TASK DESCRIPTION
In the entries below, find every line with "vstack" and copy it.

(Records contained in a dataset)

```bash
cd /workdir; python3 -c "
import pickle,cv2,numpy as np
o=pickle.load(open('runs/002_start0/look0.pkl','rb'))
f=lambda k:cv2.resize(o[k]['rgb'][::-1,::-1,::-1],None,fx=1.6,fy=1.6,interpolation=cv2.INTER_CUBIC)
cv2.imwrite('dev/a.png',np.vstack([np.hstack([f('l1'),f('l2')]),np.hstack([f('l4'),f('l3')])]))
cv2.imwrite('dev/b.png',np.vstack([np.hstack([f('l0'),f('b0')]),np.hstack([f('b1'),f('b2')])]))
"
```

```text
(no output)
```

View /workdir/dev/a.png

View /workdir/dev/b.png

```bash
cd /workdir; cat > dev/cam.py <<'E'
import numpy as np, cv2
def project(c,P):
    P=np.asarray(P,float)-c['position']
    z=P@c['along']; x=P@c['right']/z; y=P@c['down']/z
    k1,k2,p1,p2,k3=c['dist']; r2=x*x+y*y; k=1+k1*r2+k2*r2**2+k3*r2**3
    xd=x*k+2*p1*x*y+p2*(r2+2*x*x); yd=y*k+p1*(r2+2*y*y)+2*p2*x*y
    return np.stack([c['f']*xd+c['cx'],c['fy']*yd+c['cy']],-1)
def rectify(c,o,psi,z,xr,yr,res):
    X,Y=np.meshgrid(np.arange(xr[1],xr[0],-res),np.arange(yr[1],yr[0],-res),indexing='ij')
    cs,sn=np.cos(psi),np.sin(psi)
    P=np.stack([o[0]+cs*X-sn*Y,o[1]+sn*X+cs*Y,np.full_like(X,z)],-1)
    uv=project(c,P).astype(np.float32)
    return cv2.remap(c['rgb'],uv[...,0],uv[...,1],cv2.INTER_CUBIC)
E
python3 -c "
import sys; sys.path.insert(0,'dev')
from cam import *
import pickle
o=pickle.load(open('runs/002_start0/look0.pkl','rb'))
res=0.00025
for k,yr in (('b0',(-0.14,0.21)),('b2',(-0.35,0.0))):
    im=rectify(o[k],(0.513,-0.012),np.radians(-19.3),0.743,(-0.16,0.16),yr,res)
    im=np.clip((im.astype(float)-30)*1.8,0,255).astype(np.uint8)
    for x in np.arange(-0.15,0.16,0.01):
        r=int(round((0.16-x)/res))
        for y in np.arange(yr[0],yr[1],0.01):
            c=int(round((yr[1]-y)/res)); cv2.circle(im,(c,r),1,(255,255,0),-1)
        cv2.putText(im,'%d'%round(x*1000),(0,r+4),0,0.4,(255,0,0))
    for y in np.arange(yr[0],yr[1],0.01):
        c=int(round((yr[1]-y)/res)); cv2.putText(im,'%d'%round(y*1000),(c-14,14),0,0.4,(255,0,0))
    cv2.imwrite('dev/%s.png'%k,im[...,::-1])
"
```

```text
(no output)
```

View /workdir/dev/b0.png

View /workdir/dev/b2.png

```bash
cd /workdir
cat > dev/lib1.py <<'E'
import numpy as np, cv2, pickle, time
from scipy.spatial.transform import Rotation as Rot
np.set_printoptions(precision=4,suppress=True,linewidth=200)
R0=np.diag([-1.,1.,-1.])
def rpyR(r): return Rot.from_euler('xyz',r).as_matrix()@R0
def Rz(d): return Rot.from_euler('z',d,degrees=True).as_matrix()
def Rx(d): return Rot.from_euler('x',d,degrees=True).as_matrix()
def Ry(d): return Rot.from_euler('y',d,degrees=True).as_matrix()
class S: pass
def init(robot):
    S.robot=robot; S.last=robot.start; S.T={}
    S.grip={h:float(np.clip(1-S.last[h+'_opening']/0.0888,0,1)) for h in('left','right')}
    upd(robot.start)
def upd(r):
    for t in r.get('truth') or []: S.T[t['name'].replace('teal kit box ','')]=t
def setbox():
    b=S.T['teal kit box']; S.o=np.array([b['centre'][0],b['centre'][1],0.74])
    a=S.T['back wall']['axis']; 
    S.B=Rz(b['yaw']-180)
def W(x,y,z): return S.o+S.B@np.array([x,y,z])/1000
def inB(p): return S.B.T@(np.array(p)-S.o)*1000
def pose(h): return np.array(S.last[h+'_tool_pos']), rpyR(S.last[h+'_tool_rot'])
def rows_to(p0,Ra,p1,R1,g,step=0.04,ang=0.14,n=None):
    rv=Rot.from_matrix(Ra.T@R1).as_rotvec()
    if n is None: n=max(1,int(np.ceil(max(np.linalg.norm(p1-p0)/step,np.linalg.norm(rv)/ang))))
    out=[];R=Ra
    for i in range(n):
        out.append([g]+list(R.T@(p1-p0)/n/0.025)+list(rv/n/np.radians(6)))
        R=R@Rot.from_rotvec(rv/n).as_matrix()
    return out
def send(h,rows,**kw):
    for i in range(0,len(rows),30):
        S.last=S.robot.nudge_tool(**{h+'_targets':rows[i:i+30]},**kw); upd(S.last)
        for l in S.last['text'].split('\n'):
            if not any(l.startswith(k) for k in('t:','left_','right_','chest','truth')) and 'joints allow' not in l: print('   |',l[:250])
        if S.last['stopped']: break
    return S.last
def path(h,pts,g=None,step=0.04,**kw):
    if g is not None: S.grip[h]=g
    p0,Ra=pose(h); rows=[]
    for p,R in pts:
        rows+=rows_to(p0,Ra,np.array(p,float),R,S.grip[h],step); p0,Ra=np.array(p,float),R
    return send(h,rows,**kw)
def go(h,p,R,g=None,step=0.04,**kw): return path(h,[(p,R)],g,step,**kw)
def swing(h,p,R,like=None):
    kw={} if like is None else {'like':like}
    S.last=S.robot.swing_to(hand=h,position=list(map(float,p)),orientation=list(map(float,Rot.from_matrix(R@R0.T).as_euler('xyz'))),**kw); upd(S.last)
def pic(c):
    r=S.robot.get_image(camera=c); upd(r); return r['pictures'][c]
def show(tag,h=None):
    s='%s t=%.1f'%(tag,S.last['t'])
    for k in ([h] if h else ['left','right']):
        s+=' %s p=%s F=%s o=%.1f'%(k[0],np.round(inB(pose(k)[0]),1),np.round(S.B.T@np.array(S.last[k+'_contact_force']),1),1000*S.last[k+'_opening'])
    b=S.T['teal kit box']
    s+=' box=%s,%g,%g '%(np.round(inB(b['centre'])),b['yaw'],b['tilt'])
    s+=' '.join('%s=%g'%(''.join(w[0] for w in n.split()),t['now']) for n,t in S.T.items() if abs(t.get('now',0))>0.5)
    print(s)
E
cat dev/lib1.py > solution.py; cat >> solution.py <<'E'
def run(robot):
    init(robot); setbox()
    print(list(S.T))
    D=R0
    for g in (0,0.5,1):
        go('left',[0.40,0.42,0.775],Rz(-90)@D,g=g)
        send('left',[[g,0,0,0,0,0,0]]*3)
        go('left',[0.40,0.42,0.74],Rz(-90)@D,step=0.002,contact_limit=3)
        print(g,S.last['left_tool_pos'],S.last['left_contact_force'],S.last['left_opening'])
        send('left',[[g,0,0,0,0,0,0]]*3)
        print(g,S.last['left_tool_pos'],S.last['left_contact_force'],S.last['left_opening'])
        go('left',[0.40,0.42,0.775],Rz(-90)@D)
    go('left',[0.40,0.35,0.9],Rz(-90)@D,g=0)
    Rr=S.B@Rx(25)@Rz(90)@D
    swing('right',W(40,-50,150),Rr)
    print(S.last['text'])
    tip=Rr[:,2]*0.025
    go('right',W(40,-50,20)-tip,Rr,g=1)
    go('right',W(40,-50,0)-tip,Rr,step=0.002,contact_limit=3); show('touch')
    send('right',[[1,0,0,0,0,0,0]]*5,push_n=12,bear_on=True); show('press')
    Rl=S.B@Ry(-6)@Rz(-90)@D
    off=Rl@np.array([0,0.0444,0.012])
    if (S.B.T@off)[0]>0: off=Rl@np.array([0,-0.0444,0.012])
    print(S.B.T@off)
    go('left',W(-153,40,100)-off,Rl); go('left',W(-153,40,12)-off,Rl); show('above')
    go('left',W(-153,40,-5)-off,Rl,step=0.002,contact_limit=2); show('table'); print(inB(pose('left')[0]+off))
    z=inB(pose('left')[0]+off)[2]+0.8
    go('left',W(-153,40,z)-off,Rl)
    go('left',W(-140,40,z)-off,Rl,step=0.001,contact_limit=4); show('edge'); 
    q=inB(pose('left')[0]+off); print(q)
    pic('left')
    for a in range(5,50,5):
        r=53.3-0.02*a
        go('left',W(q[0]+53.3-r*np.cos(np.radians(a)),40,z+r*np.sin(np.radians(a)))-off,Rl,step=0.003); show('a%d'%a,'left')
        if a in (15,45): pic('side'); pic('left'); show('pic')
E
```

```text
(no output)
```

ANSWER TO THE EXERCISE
cv2.imwrite('dev/a.png',np.vstack([np.hstack([f('l1'),f('l2')]),np.hstack([f('l4'),f('l3')])]))
cv2.imwrite('dev/b.png',np.vstack([np.hstack([f('l0'),f('b0')]),np.hstack([f('b1'),f('b2')])]))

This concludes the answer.